CBC's Gloria Macarenko features Schema in "Caught Between Cultures" (2005)
Milton described Schema to me in this way: "You are trying to describe in words what your generation already intuitively understands, but we don't yet have the language for." He loved the complexity of this challenge. He could see the most latent of ideas, and always found a way to add his profound wisdom.
Yet, for all of Schema's potential social innovation, he always stressed the importance of socialization, especially as we were a virtual operation. At every update meeting with Milton, he was reminding me that the contributors needed to meet up and connect, that the relationships that Schema produced were the real profit, perhaps the real product.
Schema tied me, its volunteers and its writers to Milton. And I think he enjoyed knowing that. He was always interested in where it was going, how it was being subversive, how it gave "my generation" a greater sense of belonging as mainstream Canadians. Perhaps resolving the complexity of his and his daughter's identities—where he was informed by his being Chinese, but no longer defined by it. Perhaps providing language for something he had struggled with in his own navigation between Vancouver's Chinese and mainstream communities.
Milton Wong on Vancouver Downtown Eastside Chinatown Revitalization (GVTV, 2009)
He was especially interested in how close the team was, and who they were. In fact, despite being the busiest man in the world, he met with the founding editors on a number of occasions. Gave us advice and encouraged us to never quit.
In the end Schema has reached more people and in more places around the world than it would have as a print magazine. It has supported the development of many young writers. It trained me to mentor and kept me sane when grappling with diversity at CBC just seemed hopeless. But most of all, it was the beginning of working with Milton on much bigger ideas.
Schema was an extension of Milton's vision for a constantly evolving, multicultural Canadian identity, or, in other words, an increasingly complex Canada. It was his way of giving voice to young Canadians whose identity was more complicated than either mainstream or ethnic media allowed. The young team that launched Schema, the new team that currently produces Schema, and the millions of readers Milton's passion has reached—these are and will always be a reminder of his gift to me.

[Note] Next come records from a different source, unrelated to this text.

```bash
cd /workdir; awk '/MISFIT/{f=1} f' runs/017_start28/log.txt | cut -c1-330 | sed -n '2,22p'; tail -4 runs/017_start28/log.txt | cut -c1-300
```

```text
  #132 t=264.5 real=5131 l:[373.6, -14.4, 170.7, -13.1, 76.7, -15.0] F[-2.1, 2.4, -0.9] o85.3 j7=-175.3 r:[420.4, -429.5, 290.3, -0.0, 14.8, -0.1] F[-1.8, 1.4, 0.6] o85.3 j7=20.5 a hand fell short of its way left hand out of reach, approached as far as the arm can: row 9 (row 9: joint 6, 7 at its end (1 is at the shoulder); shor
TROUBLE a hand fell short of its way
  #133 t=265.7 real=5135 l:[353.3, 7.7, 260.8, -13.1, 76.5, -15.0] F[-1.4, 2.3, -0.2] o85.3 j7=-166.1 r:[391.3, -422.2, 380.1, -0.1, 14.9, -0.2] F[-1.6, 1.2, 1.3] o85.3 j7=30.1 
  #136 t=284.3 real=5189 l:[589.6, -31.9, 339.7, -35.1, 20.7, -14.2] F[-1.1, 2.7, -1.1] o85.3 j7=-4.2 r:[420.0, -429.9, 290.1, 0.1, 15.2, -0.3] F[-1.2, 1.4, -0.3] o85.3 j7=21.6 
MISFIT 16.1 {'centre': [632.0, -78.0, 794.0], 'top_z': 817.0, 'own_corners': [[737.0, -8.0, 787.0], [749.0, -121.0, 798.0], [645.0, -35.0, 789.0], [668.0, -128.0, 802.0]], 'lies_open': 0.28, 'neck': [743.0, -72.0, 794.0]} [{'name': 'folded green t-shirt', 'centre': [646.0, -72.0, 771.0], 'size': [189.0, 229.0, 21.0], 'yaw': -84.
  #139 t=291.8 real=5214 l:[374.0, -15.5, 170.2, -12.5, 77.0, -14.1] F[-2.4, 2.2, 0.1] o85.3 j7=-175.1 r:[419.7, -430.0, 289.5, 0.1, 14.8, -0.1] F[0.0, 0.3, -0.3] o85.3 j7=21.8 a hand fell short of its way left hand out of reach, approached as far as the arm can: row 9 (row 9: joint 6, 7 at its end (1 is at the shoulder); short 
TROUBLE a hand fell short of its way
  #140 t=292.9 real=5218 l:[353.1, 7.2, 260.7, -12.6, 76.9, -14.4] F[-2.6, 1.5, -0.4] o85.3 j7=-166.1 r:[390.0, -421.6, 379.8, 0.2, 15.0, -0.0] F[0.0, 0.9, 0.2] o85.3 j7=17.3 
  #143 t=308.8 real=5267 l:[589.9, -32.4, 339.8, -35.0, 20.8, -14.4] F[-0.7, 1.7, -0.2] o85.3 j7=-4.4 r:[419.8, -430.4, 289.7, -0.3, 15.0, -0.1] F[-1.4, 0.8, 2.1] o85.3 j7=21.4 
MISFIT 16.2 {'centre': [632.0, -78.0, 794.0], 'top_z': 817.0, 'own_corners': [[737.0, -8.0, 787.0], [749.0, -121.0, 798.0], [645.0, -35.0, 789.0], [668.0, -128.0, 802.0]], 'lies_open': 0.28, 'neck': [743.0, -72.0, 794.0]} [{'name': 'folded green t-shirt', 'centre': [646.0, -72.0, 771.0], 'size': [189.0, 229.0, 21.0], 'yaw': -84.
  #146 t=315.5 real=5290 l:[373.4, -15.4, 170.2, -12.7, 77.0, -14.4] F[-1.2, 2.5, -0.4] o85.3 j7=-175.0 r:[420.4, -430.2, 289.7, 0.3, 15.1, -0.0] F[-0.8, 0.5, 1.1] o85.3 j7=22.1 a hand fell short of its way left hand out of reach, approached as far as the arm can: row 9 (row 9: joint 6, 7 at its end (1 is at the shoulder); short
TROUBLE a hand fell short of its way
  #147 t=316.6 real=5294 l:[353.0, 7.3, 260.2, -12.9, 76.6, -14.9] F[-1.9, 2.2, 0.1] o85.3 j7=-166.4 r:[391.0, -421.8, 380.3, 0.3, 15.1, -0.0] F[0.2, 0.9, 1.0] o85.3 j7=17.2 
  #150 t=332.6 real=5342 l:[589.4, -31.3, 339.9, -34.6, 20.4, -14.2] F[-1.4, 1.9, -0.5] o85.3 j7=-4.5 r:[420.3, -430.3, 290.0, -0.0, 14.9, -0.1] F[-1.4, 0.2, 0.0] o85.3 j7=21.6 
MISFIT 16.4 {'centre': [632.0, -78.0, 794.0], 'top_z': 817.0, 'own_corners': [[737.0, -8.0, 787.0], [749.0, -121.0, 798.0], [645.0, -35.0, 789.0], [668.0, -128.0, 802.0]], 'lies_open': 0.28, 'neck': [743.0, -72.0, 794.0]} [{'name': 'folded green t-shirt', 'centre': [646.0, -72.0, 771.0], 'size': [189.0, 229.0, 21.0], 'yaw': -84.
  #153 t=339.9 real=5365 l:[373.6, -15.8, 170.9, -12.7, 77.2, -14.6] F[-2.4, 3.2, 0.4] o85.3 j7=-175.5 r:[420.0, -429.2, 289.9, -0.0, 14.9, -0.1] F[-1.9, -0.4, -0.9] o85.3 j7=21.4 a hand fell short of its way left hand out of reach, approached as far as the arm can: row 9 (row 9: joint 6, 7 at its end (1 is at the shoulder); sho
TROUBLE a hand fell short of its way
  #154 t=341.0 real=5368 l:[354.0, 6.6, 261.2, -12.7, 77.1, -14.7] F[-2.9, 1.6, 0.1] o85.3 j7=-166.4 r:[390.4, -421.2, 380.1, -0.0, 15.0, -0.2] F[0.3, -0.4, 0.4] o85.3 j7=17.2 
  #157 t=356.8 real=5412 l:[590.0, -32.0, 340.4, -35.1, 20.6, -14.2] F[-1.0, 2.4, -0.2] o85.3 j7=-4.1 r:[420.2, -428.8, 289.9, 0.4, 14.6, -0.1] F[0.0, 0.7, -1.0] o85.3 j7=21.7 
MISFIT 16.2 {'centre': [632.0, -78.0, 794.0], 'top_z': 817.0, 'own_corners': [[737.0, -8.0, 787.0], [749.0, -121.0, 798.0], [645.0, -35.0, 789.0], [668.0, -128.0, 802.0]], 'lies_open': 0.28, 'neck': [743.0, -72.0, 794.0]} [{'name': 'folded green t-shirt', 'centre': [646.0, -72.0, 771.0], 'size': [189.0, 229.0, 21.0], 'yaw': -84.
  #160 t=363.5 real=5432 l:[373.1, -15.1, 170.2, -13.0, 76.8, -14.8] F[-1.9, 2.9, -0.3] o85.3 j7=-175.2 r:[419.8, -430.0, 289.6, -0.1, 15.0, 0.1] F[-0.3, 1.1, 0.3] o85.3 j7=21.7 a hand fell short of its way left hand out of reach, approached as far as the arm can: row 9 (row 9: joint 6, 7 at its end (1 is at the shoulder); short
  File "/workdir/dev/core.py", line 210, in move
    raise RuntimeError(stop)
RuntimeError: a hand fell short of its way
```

I still feel like I am being mentored by Milton.
Milton often spoke about there being "no more and no less matter" than there ever has been. The atoms of the dinosaurs are here among us. It's a closed system. For that reason, I know that Milton's spirit is here.
His influence in my work has not ceased, and neither has the bigger picture work that we began together. In fact, it feels like all of that stuff—the ideas he was passionate about—has become even bigger than life. I'd like to believe that in the last moment we made eye contact, he knew this would happen. He knew he had given me and all of those he touched more reason to never quit, to never stop pushing for a more just, more compassionate and more caring world. The kind of home that Milton would have wanted for all of us.